После того, как Влад закончил говорить, Богорад молчал семь минут – большие электронные часы над черной дырой тоннеля не позволяли ошибиться.
– Понятно, – сказал он наконец. – Да. Так – понятно.
– Вы в безопасности, Захар, – зачем-то успокоил Влад. – Но мы с вами встречались в общей сложности одиннадцаь раз… и подолгу разговаривали… К сожалению, вы
– Я не о том думаю, – сурово сказал Богорад.
И Владу почему-то стало совестно. Он подумал о Богораде хуже, чем сыщик того заслуживал.
Влад ничего не сказал Анжеле об этом письме. Он вообще держал от нее в тайне свою переписку с Богорадом. Анжела презирала сыщика и не любила его. Ровно как и Богорад презирал и не любил Анжелу.
Успех, наплодивший, как кроликов, Владовых поклонников и «друзей», расплодил и врагов. Люди, которых Влад никогда не видел, разражались рецензиями такой степени злобности, будто Влад с детства был их соседом на общей кухне. Находили, что Гран-Грэм примитивен, весь состоит из расхожих клише, что он слишком мрачен для подростков, что он, с другой стороны, создает у них неправильное представление о жизни. Что дети, измученные несоответствием между миром Гран-Грэма и их собственным реальным миром, зарабатывают неврозы и впадают в депрессии. Что весь сюжет, антураж и даже развязка «слизаны» автором Гран-Грэма с других, менее популярных, но куда более достойных детских произведений; появлялись авторы этих произведений и рассказывали, что их текст, оказывается, много лет был доступен в электронной сети и автор «Гран-Грэма» наверняка ознакомился с ним, прежде чем написать первую строчку своей «мыльной эпопеи».
Доставалось читателям. Они, «как бараны», спешили скупить «писанину сомнительного качества», и двигала ими «те же представления о моде, что заставляют созревающих девочек тщательно копировать шмотье, прически и макияж популярных эстрадных пискух».
И, наконец, доставалось лично Владу: его обвиняли самое меньшее в бездарности и продажности. От других, более экзотичных обвинений Анжела скрежетала зубами и лезла на стену; Влад, раньше очень обижавшийся на любую, прежде всего несправедливую, критику, теперь был как дубовое бревно под кнутами. Экзекуторы потеют и тужатся, а бревно не испытывает даже злорадства от собственной непрошибаемости.

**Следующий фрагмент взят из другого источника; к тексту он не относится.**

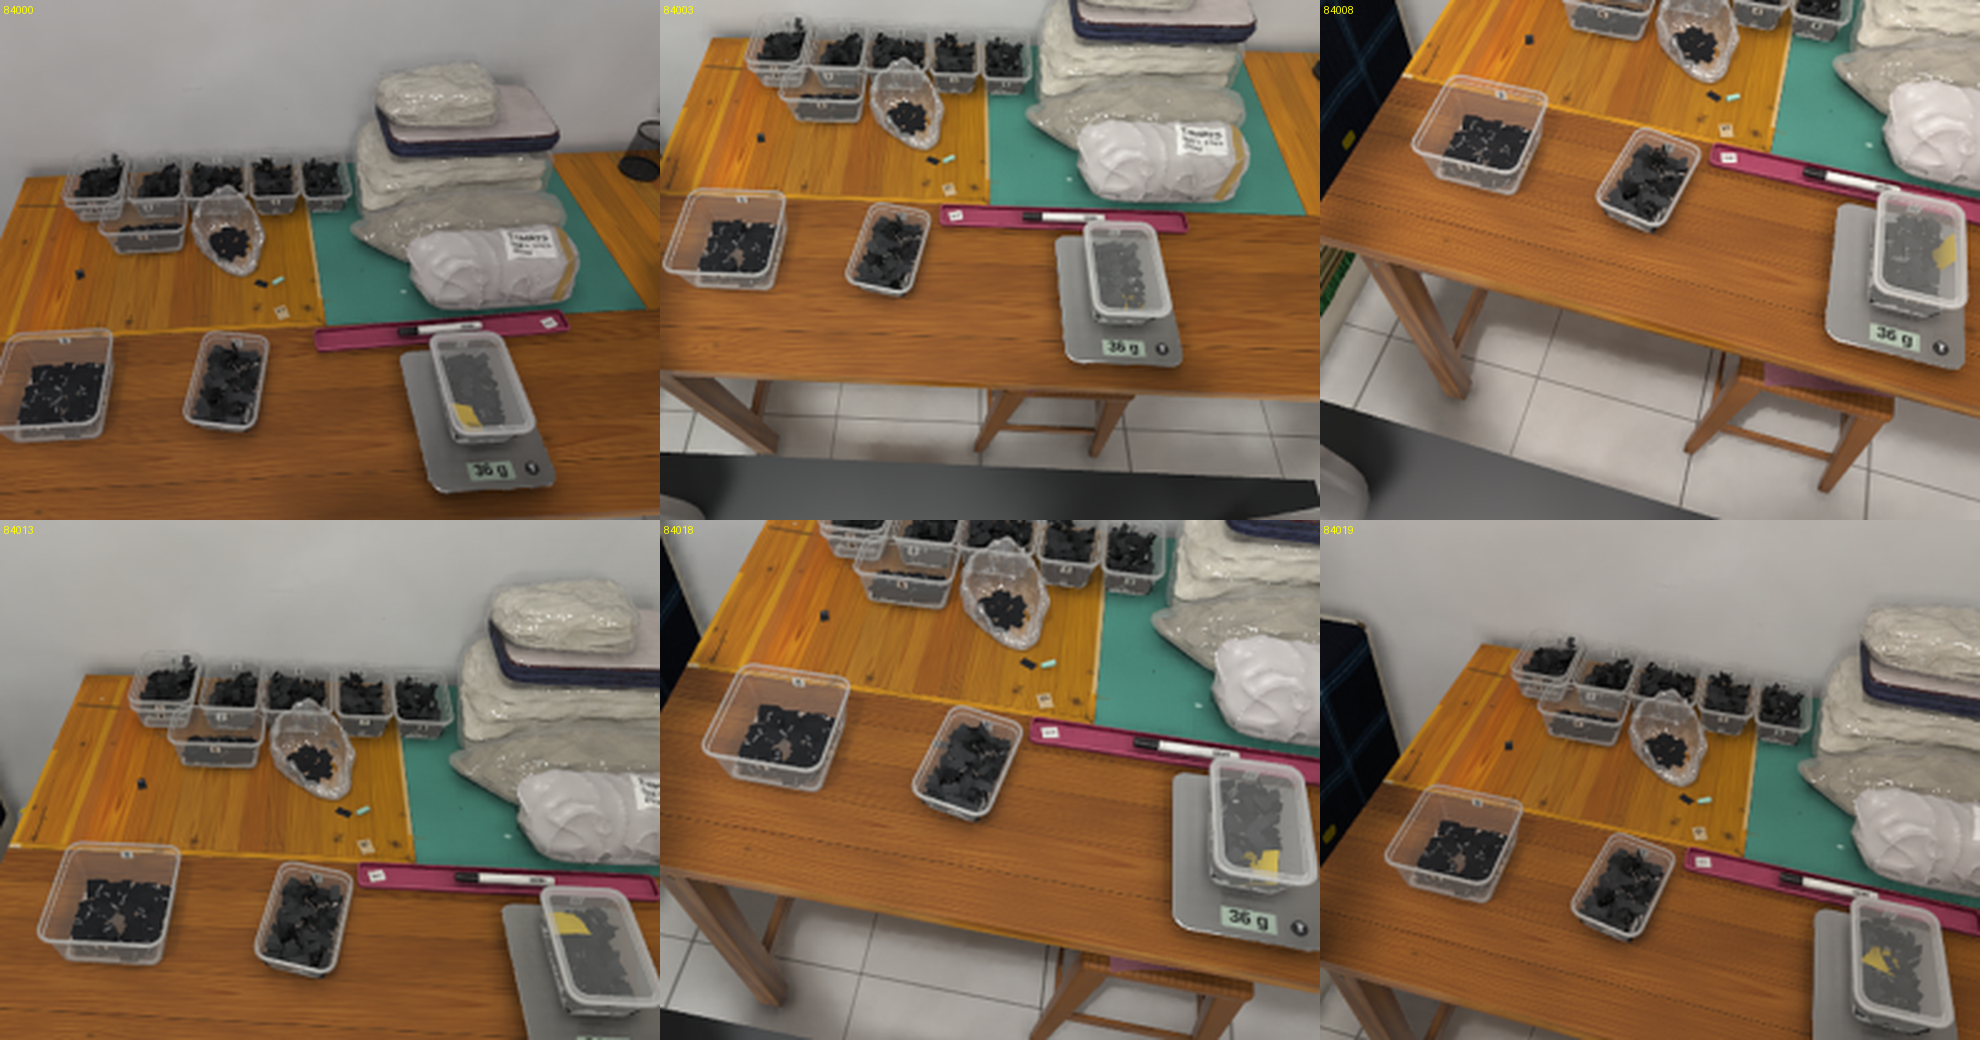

У него был другой, куда как более весомый повод для отчаяния. Он опустел, как проколотый мешок. Он не был способен придумать даже текст для поздравительной открытки. Идеи, кураж, слова, образы – все это куда-то подевалось; Влад чувствовал себя шкурой медведя, когда-то могучего и грозного. Медведя выпотрошили (кто? когда? как?!), шкуру набили соломой и отрубями. Зверь выглядит, как прежде, у него каким-то образом сохранилось ясное сознание – но не осталось воли, желаний, утонула искорка, бегущая по экрану монитора, затих голос, когда-то диктовавший слова и строки, диктовавший давно, со школьных еще времен, когда Влад писал в школьной тетради про пришельцев и роботов…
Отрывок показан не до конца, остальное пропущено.